The conditions of autonomous agency are complex and various. They can be helpfully sorted into internal or psychological conditions, on the one hand, and external or environmental conditions, on the other. To be a self-determining agent one must have an evaluative outlook that guides one’s responses to the world. Characterizing the nature of this evaluative outlook has been an important issue for those interested in autonomy. Does it involve higher-level endorsement of lower-level preferences, or does it require evaluative judgment in a more robust sense? Does such an outlook require consistency and coherence across time, or can one be autonomous if one’s basic values and concerns continually change in response to changing circumstances? Does an autonomous outlook require critical reflection, or can one be autonomous if one leads a relatively unreflective life? These questions and others concern the internal conditions of autonomous agency.

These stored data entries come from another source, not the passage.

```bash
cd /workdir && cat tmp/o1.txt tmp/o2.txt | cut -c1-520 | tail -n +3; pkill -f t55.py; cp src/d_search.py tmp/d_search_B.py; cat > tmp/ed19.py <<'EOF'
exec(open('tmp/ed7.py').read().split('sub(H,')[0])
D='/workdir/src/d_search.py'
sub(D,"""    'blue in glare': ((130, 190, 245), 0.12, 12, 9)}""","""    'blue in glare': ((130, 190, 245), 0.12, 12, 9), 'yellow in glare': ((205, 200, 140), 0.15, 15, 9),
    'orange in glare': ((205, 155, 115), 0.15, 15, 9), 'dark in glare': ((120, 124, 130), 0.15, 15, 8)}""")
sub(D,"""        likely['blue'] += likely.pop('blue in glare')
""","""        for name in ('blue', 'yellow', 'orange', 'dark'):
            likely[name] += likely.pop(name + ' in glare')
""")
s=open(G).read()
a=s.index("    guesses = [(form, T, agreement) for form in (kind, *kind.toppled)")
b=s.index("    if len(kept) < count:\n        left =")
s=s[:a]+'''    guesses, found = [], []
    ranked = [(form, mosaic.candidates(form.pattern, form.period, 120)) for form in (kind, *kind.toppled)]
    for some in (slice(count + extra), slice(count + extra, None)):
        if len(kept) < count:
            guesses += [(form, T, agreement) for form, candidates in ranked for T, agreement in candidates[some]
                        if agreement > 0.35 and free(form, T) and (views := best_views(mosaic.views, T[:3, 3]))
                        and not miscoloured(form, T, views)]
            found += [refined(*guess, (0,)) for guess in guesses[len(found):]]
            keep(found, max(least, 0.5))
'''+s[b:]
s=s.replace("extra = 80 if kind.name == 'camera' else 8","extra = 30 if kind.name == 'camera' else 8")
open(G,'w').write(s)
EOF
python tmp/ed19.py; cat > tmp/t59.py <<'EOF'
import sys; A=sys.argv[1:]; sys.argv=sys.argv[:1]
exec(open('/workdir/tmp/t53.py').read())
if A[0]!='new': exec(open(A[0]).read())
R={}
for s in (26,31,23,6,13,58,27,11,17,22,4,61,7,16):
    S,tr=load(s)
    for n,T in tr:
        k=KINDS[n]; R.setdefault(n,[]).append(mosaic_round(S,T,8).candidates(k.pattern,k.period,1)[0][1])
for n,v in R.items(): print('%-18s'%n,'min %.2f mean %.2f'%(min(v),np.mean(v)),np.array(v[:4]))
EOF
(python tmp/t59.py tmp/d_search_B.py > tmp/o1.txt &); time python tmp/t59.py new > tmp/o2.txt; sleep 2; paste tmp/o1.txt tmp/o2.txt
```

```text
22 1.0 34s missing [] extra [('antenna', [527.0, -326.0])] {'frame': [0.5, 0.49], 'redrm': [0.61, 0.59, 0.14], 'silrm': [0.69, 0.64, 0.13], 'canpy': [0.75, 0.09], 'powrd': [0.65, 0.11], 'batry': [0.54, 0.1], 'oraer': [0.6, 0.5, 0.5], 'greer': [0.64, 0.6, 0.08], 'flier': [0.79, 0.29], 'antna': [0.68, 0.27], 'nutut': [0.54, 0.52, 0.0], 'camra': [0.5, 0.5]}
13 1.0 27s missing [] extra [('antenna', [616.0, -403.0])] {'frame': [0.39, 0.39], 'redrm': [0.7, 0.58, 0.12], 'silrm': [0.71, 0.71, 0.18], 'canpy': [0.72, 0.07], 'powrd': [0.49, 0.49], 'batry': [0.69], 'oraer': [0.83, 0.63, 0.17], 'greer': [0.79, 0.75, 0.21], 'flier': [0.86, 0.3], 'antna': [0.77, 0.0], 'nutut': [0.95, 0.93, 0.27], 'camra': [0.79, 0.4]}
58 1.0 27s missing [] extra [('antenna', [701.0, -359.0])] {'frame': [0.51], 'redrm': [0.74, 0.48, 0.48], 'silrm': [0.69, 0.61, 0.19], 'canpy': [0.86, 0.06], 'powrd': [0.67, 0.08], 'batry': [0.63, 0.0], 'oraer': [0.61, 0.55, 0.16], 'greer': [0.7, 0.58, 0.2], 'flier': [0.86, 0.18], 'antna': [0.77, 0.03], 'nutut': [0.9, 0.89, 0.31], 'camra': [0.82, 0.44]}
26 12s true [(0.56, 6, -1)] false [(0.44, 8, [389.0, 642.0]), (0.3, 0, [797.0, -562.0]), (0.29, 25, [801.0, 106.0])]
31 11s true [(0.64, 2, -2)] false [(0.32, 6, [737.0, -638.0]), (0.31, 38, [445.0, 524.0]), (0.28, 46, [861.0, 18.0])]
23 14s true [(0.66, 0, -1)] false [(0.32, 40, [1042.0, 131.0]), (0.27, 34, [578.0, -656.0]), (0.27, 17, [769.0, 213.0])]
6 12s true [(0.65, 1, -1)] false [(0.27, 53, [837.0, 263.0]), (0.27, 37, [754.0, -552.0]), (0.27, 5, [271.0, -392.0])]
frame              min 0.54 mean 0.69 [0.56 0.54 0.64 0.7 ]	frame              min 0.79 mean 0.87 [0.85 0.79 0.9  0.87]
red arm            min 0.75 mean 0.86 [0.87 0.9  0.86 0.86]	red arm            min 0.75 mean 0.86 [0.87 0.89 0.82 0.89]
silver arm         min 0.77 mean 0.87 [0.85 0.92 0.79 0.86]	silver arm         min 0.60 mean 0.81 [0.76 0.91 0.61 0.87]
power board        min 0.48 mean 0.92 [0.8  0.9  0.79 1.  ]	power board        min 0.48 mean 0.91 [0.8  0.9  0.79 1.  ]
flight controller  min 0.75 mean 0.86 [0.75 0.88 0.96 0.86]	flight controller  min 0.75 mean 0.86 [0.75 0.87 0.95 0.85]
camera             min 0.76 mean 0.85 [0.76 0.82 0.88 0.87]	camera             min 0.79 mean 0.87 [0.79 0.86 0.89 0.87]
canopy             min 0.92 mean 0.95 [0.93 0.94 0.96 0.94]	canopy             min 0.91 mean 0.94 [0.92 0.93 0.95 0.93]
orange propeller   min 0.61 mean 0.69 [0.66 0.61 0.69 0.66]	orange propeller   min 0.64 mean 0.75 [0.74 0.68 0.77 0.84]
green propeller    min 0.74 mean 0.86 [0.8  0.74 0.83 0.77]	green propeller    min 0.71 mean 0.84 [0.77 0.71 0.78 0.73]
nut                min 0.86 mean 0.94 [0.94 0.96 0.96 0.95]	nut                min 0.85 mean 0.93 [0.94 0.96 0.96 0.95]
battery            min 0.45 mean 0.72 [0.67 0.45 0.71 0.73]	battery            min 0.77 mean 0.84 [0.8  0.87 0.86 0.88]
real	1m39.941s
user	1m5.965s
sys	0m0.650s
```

Accurately specified, the internal conditions may suffice for autonomous agency. But many have thought that autonomy has a social or relational dimension as well. Manipulation and coercion from others in particular have been thought to threaten autonomy. We are not autonomous, or our autonomy is significantly diminished, when we are subject to the will of others, or so it is often claimed. Manipulation can be direct, as when a scientist implants a chip in one’s brain, or indirect, as when one’s preferences and values are shaped in objectionable ways by the oppressive and unjust social conditions in which one finds oneself.
Manipulation and coercion implicate external or environmental conditions. But might there be more to an autonomy conducive environment than the absence of objectionable manipulative and coercive influence? Again, many have thought so. If we have no real opportunities of choice, then our autonomy is undermined or diminished, even if no one has manipulated or coerced us. But, if so, what range of choice is needed, and why does autonomy require actual as opposed to merely perceived options?
The papers in this panel address these questions from different angles and with different concerns in mind. They share an interest in understanding the relation between the internal and external conditions of autonomous agency, and they share a conviction that there is a relatively unified concept of autonomy that can be illuminated by considering the role it plays in a range of theoretical contexts from agency and responsibility to moral and political concerns.